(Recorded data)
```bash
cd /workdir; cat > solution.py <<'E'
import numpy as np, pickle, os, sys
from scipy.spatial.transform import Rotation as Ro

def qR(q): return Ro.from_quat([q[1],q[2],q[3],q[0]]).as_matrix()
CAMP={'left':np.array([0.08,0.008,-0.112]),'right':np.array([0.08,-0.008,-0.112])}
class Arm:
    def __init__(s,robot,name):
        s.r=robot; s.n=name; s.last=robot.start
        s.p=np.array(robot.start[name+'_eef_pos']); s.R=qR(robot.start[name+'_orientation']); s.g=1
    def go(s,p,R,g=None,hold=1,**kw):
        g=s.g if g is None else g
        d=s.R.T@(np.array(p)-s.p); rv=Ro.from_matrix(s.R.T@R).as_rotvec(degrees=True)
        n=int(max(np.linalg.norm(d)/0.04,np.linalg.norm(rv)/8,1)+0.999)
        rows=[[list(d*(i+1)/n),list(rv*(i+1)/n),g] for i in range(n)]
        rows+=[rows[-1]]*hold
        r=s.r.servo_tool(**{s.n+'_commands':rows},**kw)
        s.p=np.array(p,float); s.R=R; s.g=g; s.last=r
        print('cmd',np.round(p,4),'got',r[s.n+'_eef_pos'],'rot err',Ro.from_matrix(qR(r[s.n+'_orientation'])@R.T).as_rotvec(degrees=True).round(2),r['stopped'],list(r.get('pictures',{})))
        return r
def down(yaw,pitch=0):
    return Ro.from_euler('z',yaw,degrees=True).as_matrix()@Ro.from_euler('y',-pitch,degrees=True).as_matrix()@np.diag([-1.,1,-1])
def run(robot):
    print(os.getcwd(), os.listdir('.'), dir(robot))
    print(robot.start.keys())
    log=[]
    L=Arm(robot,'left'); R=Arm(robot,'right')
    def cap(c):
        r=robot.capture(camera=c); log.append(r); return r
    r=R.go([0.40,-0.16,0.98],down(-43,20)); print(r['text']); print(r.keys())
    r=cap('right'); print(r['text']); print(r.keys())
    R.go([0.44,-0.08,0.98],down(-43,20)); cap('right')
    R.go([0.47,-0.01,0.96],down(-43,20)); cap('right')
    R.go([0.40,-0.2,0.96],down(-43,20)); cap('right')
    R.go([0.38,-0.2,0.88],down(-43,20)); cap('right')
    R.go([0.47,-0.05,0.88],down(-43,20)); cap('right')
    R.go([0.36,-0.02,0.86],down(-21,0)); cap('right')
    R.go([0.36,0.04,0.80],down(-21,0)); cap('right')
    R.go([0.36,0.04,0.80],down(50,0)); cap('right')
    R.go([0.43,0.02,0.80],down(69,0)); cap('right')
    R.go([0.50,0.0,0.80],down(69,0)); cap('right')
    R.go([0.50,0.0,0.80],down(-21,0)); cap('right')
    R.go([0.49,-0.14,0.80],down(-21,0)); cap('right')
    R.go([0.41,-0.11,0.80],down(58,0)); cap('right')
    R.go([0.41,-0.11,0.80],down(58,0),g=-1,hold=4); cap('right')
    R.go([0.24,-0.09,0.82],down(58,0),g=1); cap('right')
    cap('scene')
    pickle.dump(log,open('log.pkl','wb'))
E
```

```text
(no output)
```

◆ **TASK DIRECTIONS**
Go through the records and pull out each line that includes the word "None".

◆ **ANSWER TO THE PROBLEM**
    def go(s,p,R,g=None,hold=1,**kw):
        g=s.g if g is None else g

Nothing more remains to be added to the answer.